Long-Term Follow-Up of the Anthracyclines in Early Breast Cancer Trials (USOR 06-090, NSABP B-46-I/USOR 07132, and NSABP B-49 [NRG Oncology])

Long-Term Follow-Up of the Anthracyclines in Early Breast Cancer Trials (USOR 06-090, NSABP B-46-I/USOR 07132, and NSABP B-49 [NRG Oncology])

The primary joint efficacy analysis of the Anthracyclines in Early Breast Cancer (ABC) trials reported in 2017, failed to demonstrate non-anthracycline adjuvant therapy was non-inferior to anthracycline-based regimens in high-risk, early breast cancer. This abstract reports results of the final analyses of the study efficacy end points conducted with 6.9 years of median follow-up. Long-term analysis of invasive disease-free survival (IDFS), the primary end point of the ABC trials, remains consistent with the original results, as non-inferiority of the non-anthracycline regimens could not be declared on the basis of the original criteria. The secondary end point of recurrence-free interval, which excluded deaths not due to breast cancer as events, favored anthracycline-based regimens, and tests for heterogeneity were significant for hormone receptor status (P = .02) favoring anthracycline regimens for the hormone receptor–negative cohorts.

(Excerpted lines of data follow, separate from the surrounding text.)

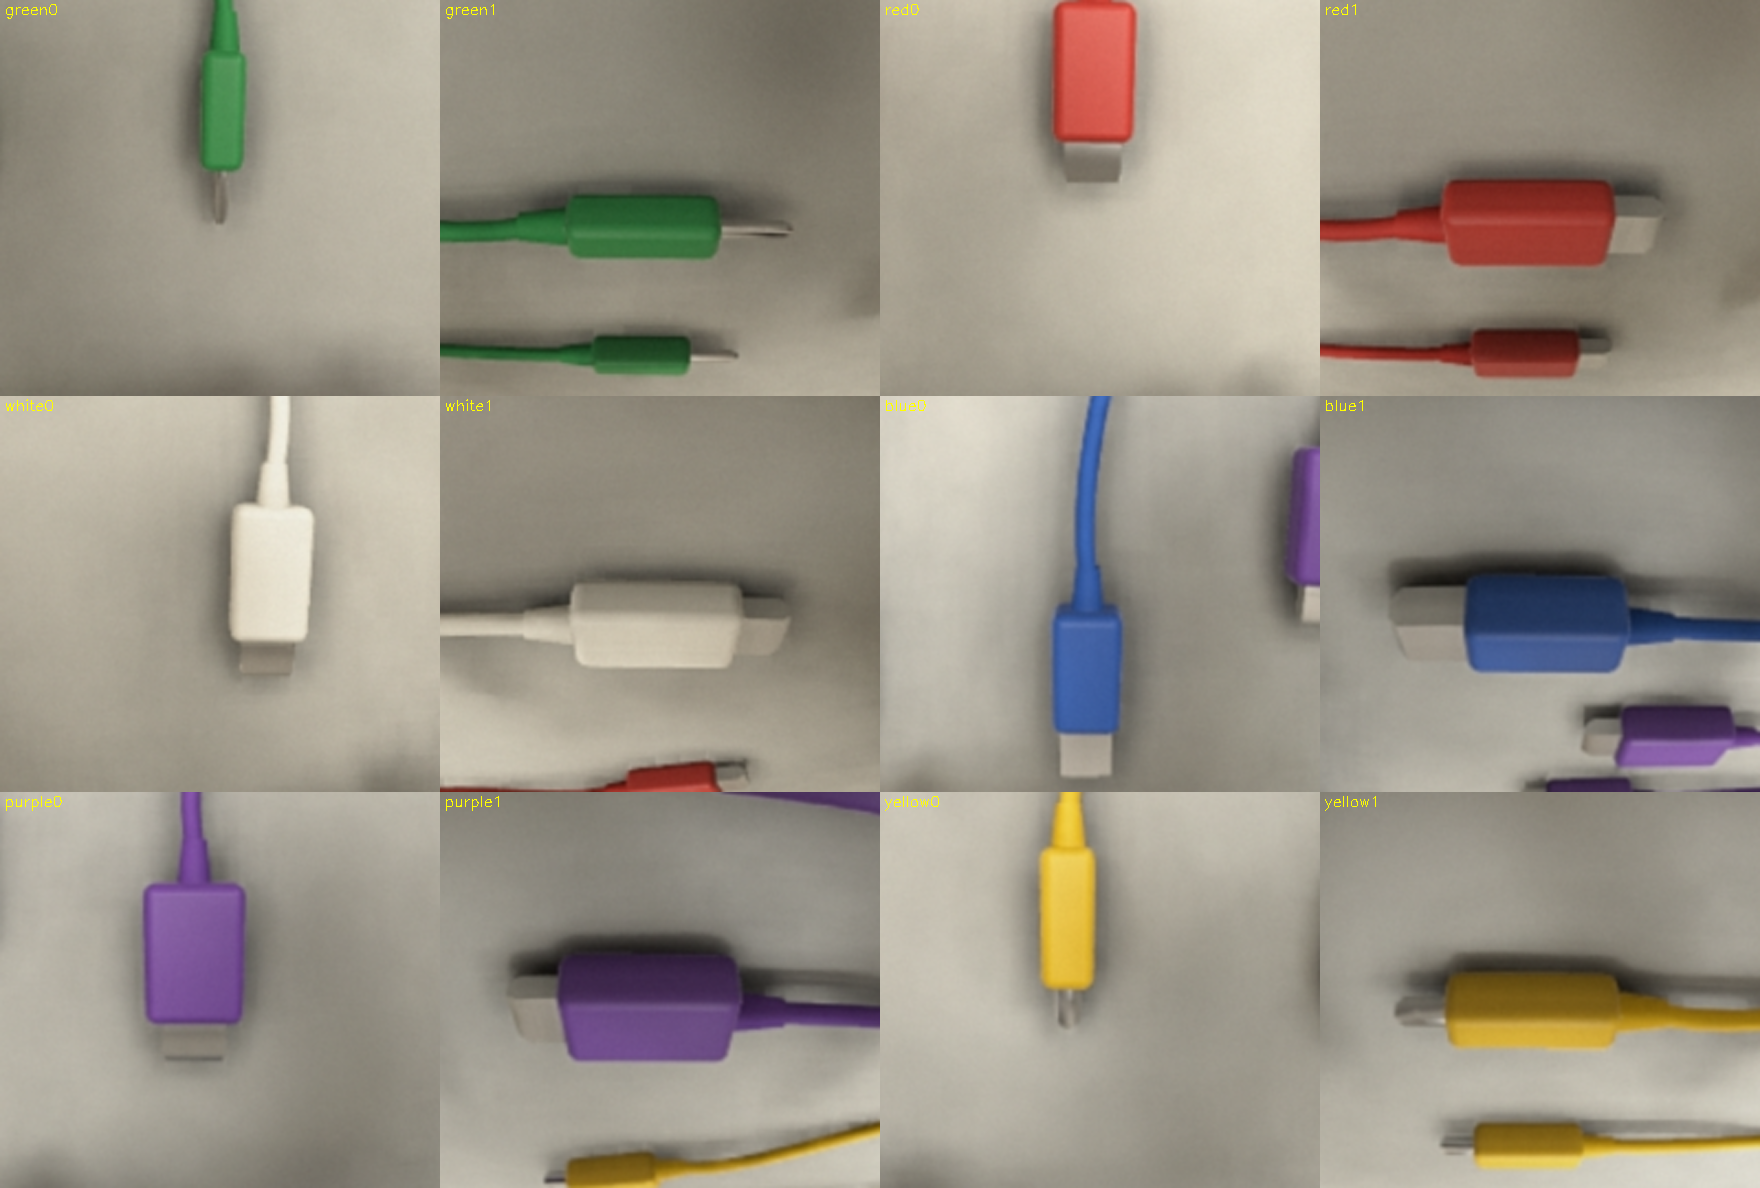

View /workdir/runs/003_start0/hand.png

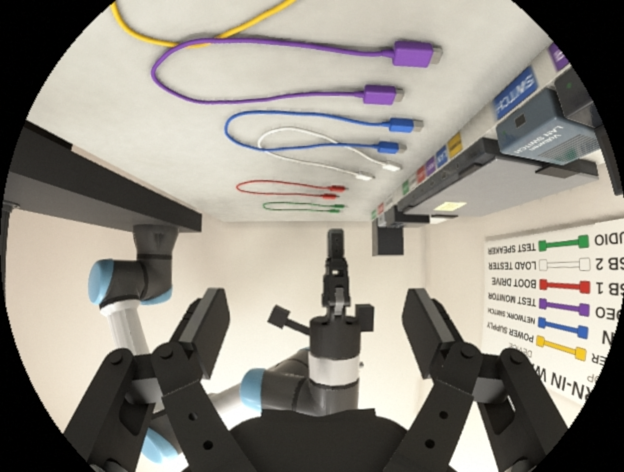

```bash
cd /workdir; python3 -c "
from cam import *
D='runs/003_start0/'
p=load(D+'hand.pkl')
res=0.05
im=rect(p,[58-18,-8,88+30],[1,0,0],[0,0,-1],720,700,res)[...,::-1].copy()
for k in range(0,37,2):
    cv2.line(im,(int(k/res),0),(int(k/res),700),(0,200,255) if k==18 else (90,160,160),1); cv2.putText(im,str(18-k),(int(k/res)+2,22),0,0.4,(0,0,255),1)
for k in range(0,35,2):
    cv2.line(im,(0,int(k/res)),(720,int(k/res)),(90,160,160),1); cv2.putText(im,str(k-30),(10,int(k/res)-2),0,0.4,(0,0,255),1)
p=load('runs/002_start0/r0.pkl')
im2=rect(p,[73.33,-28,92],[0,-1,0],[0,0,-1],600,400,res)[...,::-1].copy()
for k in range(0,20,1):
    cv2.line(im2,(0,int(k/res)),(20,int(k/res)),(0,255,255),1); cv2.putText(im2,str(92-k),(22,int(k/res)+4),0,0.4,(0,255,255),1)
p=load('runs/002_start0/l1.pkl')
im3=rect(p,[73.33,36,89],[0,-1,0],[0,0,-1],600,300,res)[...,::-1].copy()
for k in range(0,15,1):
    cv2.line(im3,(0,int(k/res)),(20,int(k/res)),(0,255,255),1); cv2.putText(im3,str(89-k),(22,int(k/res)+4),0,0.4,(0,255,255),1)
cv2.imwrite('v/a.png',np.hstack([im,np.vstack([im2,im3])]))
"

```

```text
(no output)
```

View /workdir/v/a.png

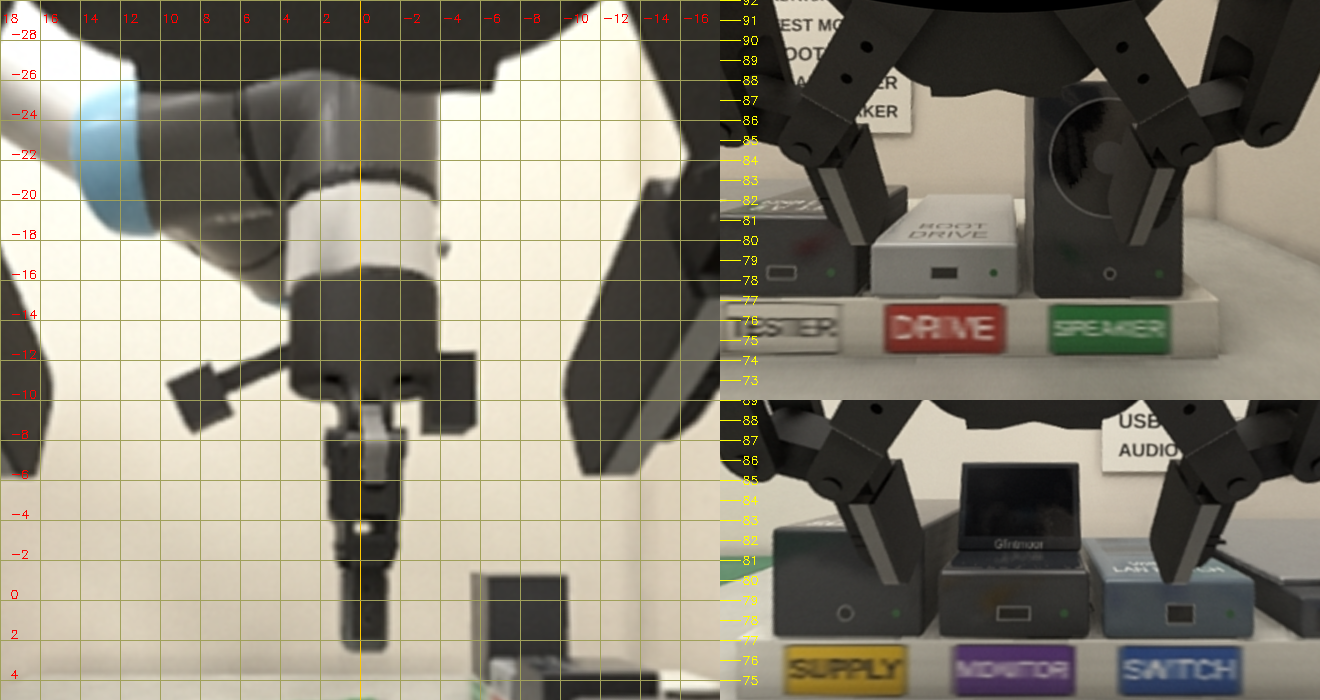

There was no difference in overall survival, and review of the type of IDFS events in the groups suggested reductions in cancer recurrences achieved with anthracycline regimens were offset by late leukemias and deaths unrelated to breast cancer.

Frequently, early stage cancer studies do not complete and publish longer term results, so this recent item in JCO on breast cancer is important: studies should (and are expected by regulators) to publish late results where applicable.